When I risk a glance at his face, he’s smiling. Not smug. Not gloating. Something softer, almost tender. Like I’ve given him a gift I didn’t know I was offering.

“There you are,” he murmurs. So quiet I almost don’t hear it.

My body is a traitor.

I let him feed me in silence. Let his hand rest on my stomach. Let myself lean back against his chest when my spine gives out from sitting straight for too long.

It’s tactical, I tell myself. I’m just pretending to soften, just waiting for him to slip.

That’s what I tell myself.

After dinner, he walks me to my wing like he always does, hand hovering at my elbow. Not touching, just present.

He says goodnight and leaves me at my door. I should go in. Shower. Sleep. Plot his murder like a normal captive. Instead, I wait until his footsteps fade down the corridor. Count to sixty. Then slip back out.

The house is quieter at night. My guard is thankfully elsewhere, probably having a well-deserved break.

I follow the low light down a side corridor I haven’t explored yet. The walls here are older, the stone less restored. Paintings line the hallway, smaller than the ones in the main rooms. More personal.

A door stands slightly ajar. Warm light spills through the gap.

I push it open.

The gallery is… intimate. Soft lamps casting pools of gold across polished wood floors. Gilt frames holding old masters, icons, devotional paintings. The air smells like wood polish and a faint incense, like it’s a chapel.
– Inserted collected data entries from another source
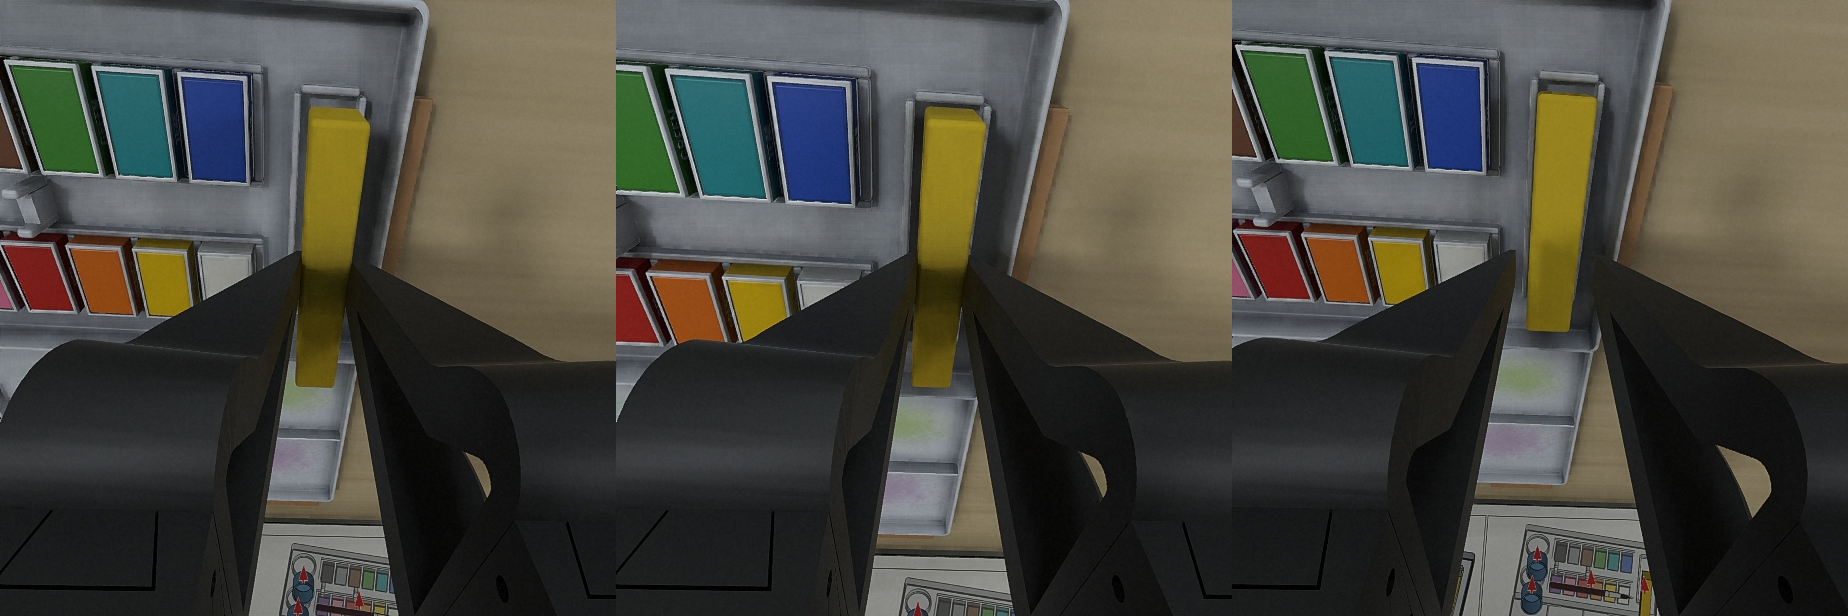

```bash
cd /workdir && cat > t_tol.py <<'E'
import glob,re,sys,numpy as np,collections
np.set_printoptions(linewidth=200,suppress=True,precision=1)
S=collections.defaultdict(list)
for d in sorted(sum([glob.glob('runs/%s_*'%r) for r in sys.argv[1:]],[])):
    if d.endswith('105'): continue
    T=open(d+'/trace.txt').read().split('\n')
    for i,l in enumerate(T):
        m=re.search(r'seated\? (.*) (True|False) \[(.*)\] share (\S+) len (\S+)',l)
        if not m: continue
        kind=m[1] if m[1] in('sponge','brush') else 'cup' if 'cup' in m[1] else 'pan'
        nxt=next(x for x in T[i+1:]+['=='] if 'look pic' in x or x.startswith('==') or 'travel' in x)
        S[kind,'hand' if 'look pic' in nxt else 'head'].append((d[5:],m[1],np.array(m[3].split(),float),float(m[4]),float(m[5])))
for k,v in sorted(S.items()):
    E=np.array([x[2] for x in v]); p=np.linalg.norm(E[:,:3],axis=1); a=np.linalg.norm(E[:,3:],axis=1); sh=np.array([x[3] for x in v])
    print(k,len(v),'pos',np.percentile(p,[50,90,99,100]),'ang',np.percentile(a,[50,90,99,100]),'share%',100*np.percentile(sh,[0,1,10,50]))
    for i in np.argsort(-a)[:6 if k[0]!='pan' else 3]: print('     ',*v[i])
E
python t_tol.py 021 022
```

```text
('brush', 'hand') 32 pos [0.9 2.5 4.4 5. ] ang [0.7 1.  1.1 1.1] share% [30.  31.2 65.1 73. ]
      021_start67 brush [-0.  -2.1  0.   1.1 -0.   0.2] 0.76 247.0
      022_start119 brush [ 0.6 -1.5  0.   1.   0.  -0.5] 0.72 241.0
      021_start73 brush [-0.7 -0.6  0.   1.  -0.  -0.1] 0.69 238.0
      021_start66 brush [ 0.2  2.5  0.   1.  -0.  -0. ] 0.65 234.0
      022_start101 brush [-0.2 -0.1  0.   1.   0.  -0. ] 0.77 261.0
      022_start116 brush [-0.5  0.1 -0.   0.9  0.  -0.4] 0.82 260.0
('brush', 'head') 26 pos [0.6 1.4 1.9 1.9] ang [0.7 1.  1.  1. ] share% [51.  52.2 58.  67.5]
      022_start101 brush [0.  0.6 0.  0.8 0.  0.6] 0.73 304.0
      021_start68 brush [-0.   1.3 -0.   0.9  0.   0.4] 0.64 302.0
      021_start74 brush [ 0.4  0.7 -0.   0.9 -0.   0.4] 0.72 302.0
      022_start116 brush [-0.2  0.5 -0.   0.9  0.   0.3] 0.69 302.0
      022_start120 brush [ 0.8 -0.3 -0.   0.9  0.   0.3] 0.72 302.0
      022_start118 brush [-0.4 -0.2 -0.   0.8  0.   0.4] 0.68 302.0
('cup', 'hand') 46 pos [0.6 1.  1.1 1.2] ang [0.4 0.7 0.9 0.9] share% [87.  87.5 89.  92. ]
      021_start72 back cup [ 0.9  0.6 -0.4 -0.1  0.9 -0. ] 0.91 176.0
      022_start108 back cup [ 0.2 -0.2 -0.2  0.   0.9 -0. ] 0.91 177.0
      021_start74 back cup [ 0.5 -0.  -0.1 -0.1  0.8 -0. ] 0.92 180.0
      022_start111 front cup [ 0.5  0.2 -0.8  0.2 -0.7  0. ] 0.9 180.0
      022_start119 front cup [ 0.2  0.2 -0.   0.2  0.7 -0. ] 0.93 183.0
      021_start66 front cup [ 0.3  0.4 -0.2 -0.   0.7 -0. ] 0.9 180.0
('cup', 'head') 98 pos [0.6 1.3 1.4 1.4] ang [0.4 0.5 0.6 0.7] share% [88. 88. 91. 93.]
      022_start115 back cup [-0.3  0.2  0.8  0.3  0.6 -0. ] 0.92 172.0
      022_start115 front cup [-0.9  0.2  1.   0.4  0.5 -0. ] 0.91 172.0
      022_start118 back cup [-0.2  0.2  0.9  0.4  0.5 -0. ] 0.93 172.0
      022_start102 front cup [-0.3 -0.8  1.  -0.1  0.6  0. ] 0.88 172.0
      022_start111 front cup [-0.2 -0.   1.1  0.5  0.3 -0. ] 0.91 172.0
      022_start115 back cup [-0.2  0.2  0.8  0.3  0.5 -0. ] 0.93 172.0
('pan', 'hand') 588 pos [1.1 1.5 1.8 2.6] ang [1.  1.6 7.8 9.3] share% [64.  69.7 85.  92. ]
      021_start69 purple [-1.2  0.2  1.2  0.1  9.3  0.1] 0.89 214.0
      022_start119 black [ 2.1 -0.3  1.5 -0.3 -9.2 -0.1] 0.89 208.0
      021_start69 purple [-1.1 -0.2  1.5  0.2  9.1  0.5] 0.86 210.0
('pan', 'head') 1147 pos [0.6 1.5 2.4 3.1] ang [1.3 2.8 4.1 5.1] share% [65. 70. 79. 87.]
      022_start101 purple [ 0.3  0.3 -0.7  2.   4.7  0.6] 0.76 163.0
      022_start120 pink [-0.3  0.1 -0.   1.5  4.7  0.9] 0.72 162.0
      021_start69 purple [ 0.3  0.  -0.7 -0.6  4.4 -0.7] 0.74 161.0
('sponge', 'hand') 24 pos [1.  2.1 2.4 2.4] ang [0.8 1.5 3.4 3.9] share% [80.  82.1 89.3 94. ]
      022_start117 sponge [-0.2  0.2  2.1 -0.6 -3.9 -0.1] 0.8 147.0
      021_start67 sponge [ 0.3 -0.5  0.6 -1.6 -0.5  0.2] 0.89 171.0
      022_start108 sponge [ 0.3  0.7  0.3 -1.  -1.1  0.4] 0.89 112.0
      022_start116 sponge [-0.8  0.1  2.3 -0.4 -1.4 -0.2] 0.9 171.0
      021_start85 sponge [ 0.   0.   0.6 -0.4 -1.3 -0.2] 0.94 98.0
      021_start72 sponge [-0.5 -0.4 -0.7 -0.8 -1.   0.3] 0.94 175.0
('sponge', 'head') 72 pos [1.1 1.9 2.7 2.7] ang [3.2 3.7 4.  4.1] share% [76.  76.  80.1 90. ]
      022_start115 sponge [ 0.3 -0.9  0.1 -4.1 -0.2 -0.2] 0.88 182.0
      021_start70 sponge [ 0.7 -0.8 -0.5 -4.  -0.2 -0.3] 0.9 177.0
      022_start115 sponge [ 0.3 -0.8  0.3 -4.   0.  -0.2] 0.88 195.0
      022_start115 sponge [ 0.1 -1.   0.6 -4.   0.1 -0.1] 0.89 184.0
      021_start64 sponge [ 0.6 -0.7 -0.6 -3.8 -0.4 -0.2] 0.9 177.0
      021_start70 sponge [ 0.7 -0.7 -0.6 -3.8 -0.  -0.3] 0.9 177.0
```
I’m about to step back when I see him.

Elio stands in front of a Renaissance Madonna. Mother and child, gold halo, blue robes that remind me of the angel wing in my cathedral. The painting is beautiful. Fifteenth century, Florentine school maybe, the kind of piece museums would kill for.

He doesn’t notice me.

His shoulders are relaxed in a way I’ve never seen. The rigid control he wears like armor is gone, stripped away. His face is open. Raw.

The expression I catch on him is not hunger. Not calculation. Not the patient predator I’ve been studying for days.

It’s grief.

His eyes shine in the low light. Dark and wet at the edges. His hand hovers at his chest, pressing against his sternum like something inside aches.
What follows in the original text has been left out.